問題はもう解決したはずなのに。気まずい。
「あの、今日はありがとうございました。」
「ふぇ!?」
男の人でもこんなに高い声が出るんだな、などと、どうでもいいような事に感動した。
「私を助けようとしてくれて、嬉しかったです。だから、そんなに気に病まないでください。私が言ってなかったのが悪かったですし、それに、あの妖魔に奪われるより何倍も良かったですから。」
「あの妖魔に何をされた?」
急にシリルの声が低くなる。目も細くなり、眉間に皺まで寄っている。
それを不思議に思いながらも答えた。
「何と言われても……。口付けを迫られたり、抱き締められたり、ですかね? でも口付けも未遂ですし、今日も先生が直前に助けてくれました。」
だから大丈夫と、笑おうとするが長年使わなかった表情筋は動いてくれない。まったく忌々しい。今度、笑顔の練習をしよう。
いつかはシリルのように綺麗に笑いたい。
そう思ってシリルの方を見て驚いた。
表情は険しく、舌打ちまでしている。どうしたのだろう。
「せ、先生?」
ガタンとシリルは立ち上がり、飲み終わったカップやポットを持って台所に歩いていった。慌てて追いかける。
「私が明日の朝やるので、今日はもう寝ましょう。」
「いや、明日の朝に俺がやるつもりだ。ご馳走になったしな。」
今日はもう寝るぞ、と寝室に向かうシリルを見送りながら、レイラはほっとする。
誰もいない部屋で眠るのは寂しかったから。
◇◆◇
あの妖魔とレイラを会わさずに済む方法はないだろうか。
(抱きついたりキスしようとしたり、って。)
アルヴィンか理事長に退治の方法を聞かなければ。
シリルが後ろをとっても気付かないくらい鈍いやつだった。
頑張ればシリルでも倒せるはずだ。
『あの妖魔に奪われるより何倍も良かったですから。』
ふっと笑みが零れる。
まったく、嬉しいことを言ってくれる。
そこまで信頼してくれているのだ。なにがなんでも守らなければ。
(ようやく猫みたいなのが懐いてきたんだ。指一本触れさせない。)
レイラは良い。可愛いし、抱き締めたら気持ちがいい。良い匂いもした。これが妹だったら『ノア兄様』が溺愛する気持ちも分かる。
もし、あの姉に抱きついたら半殺しにされるだろう。
(ああ、なんで俺には妹がいないんだ。)
今日の事件では、心肺停止のレイラに慌てすぎて細かい所は覚えていない。もちろん感触もだ。

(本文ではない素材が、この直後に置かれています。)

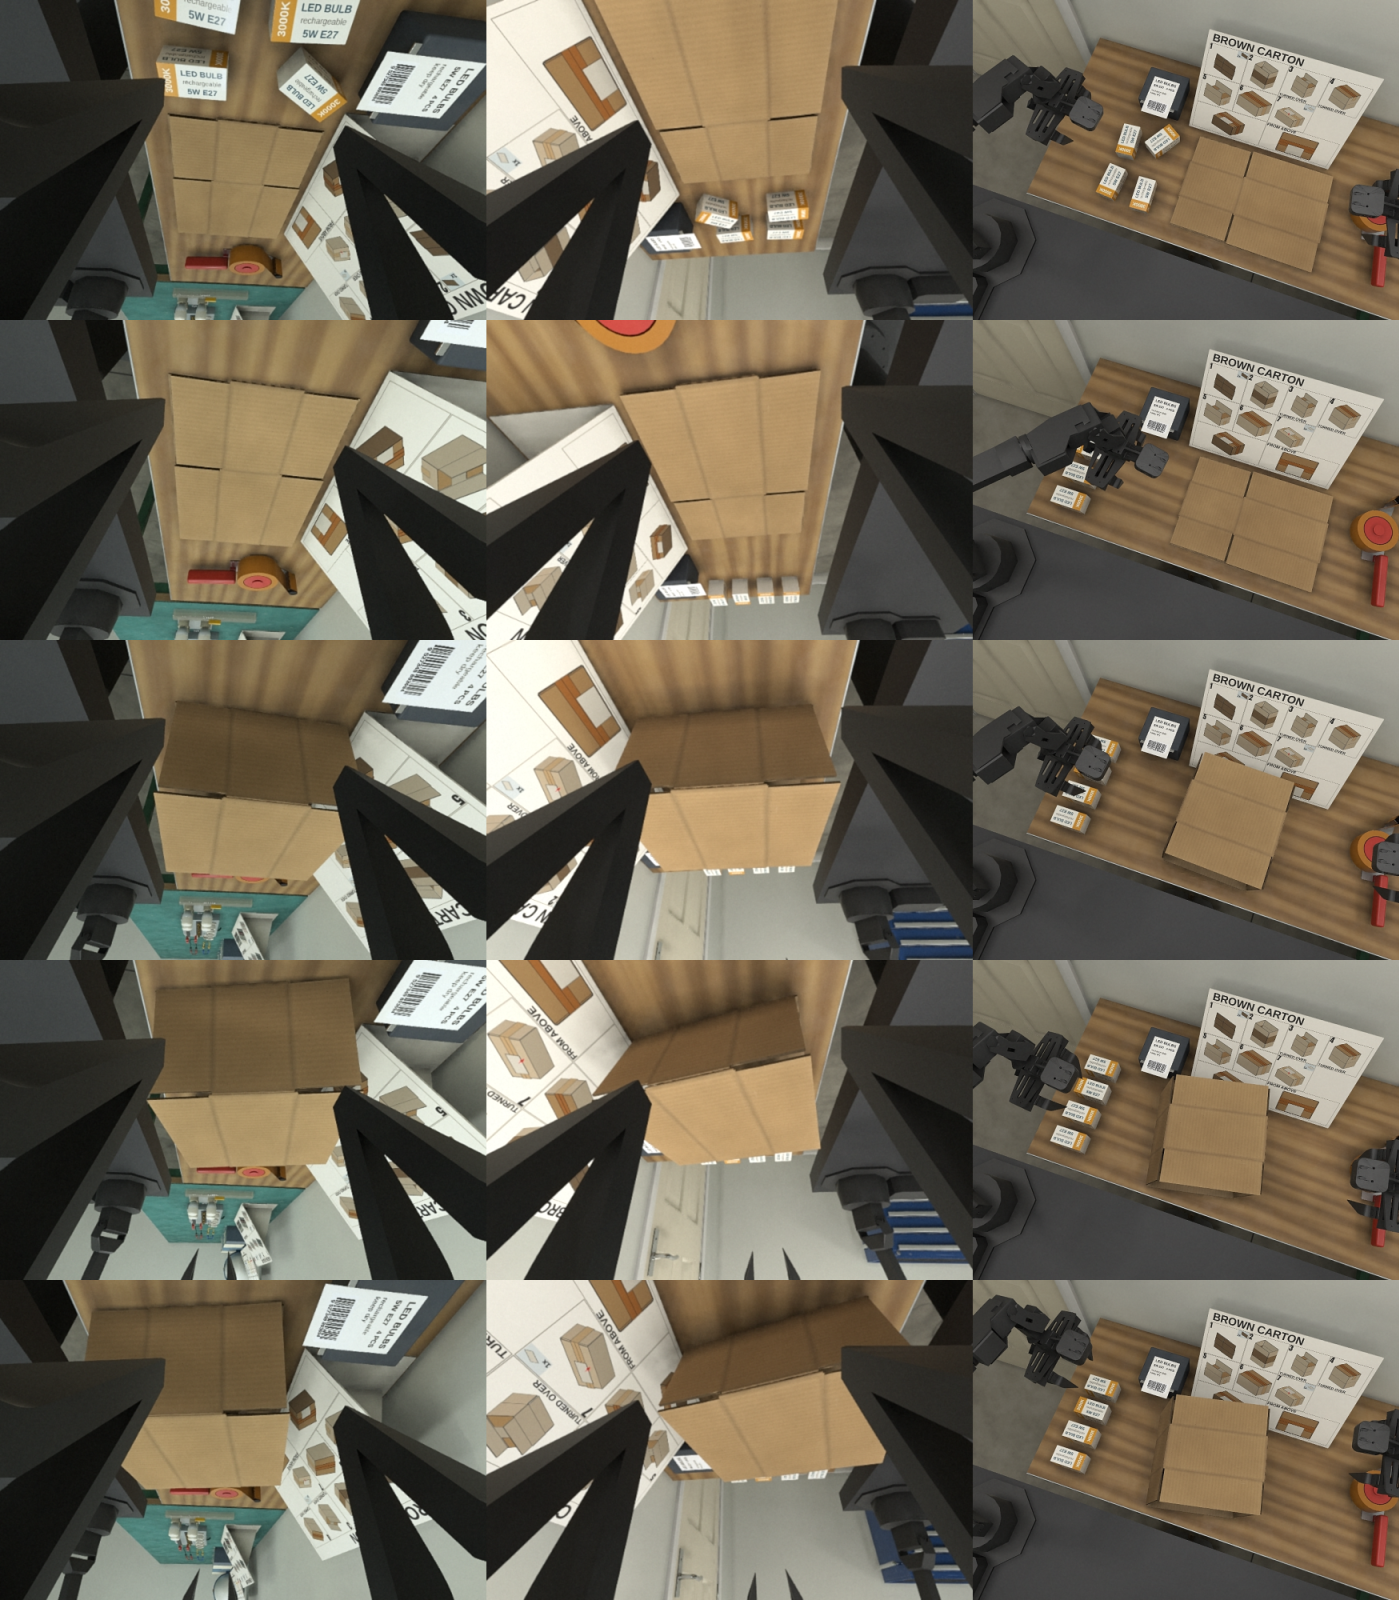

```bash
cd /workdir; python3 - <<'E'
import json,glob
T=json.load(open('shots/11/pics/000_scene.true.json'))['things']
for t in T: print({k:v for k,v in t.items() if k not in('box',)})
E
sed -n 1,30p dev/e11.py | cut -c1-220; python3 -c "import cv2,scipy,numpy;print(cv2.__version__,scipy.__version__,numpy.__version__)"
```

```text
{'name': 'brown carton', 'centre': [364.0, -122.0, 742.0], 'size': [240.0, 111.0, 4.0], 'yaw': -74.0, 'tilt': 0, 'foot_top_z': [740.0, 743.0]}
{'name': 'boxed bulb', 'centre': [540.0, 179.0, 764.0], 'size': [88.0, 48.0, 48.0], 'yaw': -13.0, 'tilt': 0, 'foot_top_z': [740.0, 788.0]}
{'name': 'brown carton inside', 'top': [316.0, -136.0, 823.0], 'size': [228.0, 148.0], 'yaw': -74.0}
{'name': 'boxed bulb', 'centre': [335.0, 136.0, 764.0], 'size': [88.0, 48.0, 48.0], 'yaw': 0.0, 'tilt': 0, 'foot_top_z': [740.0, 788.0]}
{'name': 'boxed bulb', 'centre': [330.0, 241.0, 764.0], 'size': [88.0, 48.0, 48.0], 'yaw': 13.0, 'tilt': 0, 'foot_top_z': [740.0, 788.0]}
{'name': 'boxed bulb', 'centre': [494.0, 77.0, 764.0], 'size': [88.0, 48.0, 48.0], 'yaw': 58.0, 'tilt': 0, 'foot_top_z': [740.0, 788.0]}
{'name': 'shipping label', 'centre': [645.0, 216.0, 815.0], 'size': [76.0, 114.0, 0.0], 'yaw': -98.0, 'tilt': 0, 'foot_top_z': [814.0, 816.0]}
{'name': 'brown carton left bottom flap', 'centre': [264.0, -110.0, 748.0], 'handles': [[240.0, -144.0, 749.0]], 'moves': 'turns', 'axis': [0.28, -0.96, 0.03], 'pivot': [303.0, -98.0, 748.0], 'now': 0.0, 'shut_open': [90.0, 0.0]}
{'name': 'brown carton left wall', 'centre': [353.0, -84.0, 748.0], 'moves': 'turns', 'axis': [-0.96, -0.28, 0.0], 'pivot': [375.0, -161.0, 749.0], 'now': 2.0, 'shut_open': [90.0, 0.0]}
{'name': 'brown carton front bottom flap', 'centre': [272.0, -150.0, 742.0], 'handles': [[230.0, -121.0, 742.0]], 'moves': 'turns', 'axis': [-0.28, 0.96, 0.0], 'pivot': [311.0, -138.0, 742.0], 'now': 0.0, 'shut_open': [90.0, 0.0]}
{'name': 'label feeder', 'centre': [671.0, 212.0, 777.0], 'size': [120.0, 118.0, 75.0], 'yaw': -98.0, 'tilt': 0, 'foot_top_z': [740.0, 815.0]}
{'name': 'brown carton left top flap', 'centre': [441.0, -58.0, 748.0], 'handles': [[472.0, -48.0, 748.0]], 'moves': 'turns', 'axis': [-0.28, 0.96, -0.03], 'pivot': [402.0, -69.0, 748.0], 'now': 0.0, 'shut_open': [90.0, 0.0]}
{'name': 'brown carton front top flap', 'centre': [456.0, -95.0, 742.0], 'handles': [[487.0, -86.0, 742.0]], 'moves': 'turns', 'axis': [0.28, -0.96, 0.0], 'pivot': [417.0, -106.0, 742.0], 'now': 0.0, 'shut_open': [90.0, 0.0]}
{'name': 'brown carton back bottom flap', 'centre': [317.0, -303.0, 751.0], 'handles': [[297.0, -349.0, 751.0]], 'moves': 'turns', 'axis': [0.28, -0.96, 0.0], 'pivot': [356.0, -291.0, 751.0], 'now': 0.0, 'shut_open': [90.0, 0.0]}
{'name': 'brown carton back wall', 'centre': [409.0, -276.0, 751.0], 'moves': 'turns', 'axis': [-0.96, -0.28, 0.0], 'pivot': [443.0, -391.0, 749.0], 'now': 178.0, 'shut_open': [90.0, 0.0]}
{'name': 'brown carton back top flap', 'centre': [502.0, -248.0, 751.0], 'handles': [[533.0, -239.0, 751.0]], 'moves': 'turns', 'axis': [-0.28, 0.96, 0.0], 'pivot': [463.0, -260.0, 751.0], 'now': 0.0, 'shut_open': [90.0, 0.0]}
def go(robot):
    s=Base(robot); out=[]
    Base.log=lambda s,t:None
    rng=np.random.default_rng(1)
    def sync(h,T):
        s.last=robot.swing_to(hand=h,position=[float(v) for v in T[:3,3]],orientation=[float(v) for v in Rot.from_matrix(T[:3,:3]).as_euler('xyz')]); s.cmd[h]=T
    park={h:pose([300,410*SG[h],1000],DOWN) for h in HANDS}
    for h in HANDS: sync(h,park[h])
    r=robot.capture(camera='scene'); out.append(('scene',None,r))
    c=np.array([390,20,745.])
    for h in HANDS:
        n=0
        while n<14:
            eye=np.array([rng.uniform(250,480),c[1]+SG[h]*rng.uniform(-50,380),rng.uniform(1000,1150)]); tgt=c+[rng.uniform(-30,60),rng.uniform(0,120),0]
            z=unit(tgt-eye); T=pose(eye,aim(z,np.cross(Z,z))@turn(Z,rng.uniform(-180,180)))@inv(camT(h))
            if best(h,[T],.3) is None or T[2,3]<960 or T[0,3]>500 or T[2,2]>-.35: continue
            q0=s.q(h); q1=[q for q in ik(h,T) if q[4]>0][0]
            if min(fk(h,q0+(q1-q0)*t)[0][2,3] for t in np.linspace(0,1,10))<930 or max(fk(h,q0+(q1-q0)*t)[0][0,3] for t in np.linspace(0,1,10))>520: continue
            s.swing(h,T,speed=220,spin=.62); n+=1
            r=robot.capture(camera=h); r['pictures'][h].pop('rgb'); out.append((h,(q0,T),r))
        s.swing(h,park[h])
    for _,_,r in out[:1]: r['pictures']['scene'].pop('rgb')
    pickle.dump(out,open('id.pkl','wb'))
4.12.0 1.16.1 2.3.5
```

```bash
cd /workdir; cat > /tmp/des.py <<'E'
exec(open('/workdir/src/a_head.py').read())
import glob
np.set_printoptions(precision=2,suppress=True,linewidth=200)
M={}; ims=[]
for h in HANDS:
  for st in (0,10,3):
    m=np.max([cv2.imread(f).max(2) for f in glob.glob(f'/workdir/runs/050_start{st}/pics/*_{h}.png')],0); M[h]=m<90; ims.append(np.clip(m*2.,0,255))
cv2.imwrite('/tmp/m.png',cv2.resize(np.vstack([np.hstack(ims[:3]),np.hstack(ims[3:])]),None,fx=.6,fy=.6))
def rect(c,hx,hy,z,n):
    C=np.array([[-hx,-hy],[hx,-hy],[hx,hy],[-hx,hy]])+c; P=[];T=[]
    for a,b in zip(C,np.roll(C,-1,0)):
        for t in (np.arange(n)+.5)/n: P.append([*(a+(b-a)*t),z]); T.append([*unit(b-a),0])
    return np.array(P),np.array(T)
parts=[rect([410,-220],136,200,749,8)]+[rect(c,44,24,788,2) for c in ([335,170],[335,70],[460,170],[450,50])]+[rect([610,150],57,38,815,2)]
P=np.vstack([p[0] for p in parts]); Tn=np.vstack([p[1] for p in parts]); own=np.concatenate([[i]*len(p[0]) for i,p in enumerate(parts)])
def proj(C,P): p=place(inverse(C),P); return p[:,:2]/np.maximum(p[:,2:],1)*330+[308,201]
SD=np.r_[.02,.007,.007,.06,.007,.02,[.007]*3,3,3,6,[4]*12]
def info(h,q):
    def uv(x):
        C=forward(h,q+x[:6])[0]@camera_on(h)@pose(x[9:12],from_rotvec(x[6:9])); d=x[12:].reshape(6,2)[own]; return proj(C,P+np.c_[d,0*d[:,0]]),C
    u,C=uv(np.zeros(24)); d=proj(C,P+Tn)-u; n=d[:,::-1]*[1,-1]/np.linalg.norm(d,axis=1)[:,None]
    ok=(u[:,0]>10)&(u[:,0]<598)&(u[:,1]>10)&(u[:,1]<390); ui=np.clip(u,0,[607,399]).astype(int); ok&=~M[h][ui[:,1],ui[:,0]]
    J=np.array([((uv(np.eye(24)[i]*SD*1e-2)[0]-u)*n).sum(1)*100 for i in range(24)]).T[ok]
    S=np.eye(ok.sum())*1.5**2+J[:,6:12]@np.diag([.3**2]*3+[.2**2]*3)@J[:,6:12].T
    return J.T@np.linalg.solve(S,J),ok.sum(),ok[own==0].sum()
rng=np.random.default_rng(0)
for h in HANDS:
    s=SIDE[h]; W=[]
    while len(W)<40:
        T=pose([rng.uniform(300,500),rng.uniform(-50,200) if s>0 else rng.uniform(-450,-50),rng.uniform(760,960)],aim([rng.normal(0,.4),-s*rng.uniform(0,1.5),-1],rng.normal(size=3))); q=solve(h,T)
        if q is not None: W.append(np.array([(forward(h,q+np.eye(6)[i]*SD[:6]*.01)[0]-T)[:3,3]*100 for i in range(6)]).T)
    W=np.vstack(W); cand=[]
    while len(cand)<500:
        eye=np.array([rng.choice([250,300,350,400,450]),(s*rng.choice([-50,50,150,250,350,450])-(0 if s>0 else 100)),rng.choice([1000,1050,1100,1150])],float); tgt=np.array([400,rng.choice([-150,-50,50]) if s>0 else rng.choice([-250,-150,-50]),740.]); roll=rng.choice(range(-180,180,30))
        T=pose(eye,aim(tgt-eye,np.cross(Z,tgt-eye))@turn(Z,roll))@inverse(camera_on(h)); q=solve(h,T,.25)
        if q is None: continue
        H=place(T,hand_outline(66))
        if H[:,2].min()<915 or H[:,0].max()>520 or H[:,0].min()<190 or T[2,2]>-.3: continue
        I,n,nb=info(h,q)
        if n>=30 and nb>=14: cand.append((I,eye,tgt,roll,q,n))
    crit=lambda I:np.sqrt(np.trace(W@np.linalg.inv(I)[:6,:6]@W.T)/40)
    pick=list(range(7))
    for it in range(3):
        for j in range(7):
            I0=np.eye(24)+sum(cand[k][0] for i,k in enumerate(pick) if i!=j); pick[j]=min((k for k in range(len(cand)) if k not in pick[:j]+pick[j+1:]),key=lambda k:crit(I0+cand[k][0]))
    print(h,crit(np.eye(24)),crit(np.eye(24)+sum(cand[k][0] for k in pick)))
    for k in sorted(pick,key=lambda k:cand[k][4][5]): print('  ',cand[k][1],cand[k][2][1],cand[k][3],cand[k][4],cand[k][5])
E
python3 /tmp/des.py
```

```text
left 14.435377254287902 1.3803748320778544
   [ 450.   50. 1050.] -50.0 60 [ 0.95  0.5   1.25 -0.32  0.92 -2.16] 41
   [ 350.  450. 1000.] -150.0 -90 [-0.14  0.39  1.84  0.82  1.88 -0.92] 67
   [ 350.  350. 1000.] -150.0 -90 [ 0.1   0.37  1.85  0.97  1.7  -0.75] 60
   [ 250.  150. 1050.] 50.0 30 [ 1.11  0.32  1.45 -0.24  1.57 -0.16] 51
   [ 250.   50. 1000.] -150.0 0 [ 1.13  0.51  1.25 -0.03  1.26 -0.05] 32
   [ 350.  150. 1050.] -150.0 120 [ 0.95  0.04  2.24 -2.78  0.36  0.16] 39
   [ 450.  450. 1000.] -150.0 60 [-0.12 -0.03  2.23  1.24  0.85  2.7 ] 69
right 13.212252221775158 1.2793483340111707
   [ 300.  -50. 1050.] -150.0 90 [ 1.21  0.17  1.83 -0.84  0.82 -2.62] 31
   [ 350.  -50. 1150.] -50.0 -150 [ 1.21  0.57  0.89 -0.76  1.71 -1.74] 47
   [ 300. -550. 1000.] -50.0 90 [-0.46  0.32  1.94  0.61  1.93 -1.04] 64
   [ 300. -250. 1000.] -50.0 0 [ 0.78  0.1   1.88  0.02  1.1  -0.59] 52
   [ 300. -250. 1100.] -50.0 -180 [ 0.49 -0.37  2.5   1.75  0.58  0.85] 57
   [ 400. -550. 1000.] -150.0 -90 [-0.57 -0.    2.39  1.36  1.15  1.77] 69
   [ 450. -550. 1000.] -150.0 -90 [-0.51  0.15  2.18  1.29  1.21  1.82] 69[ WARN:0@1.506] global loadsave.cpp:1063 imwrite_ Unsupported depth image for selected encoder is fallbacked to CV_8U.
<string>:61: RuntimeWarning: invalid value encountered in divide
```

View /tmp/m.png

多分、見た目通りに柔らかかったのだろうが、覚えてない。
一応、ファーストキスを奪ってしまった罪悪感はあるが、本人が医療行為はカウントしないと言っているのだ。
確かに、死にかけている人にファーストもセカンドも関係ない。
それにしても、
(妹欲しいな。義妹は抱きつけないから、やっぱ父上と母上に頼むか。いや待て、年齢的に厳しいな。いっそのことヴィンセントに妹になってもらうか。いや国王陛下の孫娘にそんなことして大丈夫なのか?)
脳内でそんな妄想を繰り広げている内にシリルは眠りについた。